Pretende a Ilustre Mandatária do Réu, fazer aplicar à apresentação das alegações de recurso, a prorrogação de prazo que a Lei prevê para a apresentação dos articulados na acção, isto é, o disposto nos artigos 486º, nº5 e 504º do CPCivil.

Todavia, falece-lhe a razão.

Aqueles dois normativos que estatuem a possibilidade de prorrogação do prazo até ao limite do prazo inicial, constituem normas especiais, aplicáveis apenas nas situações nelas prevenidas.

Ora, as alegações de recurso, bem como outros requerimentos, não se integram no conceito de articulado, sendo que a Lei admite neste caso a prorrogação , desde que haja impossibilidade ou anormal dificuldade de organização da defesa (bem como dos articulados posteriores à contestação), o que se compreende, pois aqui está-se na fase inicial do processo onde vigora o princípio da preclusão, cfr artigo 489º do CPCivil.

Mesmo que se questionasse se aquelas normas poderiam ser susceptíveis de aplicação analógica ou de interpretação extensiva analógica (que não podem, nos termos do artigo 11º do CCivil enquanto normas especiais que são), a resposta decorre directamente do preceituado no artigo 147º, nº1 do CPCivil que diz expressamente «O prazo processual marcado pela lei é prorrogável nos casos nela previstos.» e os casos previstos são, excepcionalmente, os dos articulados (contestação e subsequentes).

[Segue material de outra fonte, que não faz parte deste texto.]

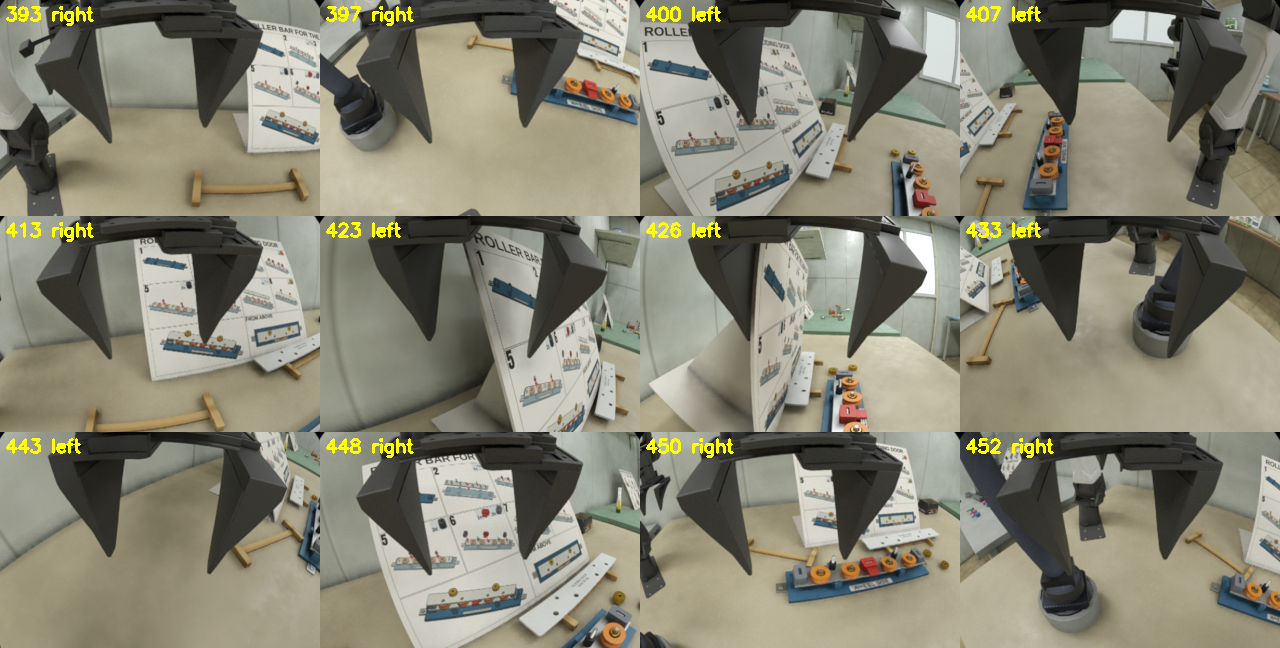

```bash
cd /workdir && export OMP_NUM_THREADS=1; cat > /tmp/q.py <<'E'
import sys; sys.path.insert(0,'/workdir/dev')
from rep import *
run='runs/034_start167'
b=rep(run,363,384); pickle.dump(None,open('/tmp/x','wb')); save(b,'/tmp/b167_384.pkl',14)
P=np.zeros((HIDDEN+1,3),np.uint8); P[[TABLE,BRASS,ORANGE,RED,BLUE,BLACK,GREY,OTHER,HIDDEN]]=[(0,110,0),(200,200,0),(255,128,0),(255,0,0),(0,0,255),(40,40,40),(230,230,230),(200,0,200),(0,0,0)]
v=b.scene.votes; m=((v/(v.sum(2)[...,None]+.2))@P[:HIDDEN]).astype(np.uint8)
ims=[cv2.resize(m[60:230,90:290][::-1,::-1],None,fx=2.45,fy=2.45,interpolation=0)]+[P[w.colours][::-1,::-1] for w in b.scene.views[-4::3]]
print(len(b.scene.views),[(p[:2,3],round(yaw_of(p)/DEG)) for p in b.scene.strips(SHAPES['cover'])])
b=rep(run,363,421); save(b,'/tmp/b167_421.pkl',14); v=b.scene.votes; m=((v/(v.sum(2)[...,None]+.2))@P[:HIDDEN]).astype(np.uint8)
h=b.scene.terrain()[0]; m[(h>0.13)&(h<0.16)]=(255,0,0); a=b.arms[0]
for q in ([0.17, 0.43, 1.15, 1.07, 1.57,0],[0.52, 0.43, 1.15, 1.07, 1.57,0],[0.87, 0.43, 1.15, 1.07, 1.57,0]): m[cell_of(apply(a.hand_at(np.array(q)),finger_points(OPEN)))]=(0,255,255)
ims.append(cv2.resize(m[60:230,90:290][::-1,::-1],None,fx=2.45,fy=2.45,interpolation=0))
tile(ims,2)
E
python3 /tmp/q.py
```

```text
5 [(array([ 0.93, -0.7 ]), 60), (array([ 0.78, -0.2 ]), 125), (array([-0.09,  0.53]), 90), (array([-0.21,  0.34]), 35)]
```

Fora desta situação, a Lei prevê ainda, no nº2 do artigo 147º, que o prazo em curso, seja qual for a situação, possa vir a ser prorrogado , desde que haja acordo das partes nesse sentido (por uma vez e por período igual ao da sua duração inicial e o acordo tem de ter lugar antes de estar esgotado o prazo para o acto, uma vez que a consequência do seu decurso é a extinção do direito a praticá-lo, cfr Lebre de Freitas, in Código De Processo Civil Anotado, vol I/261).

Questão diversa desta, é a da prorrogabilidade dos prazos nas situações de justo impedimento a que aludem os artigos 145º, nº4 e 146º do CPCivil.

Pretende o Agravante, na sua tese, ver-lhe aplicados os supra mencionados normativos, já que, a situação médica da respectiva Mandatária (sujeita a uma intervenção cirúrgica de urgência) não lhe permitia desenvolver, durante um mês e a partir de 10 de Novembro de 2005 (data em que foi intervencionada), a sua actividade como Advogada.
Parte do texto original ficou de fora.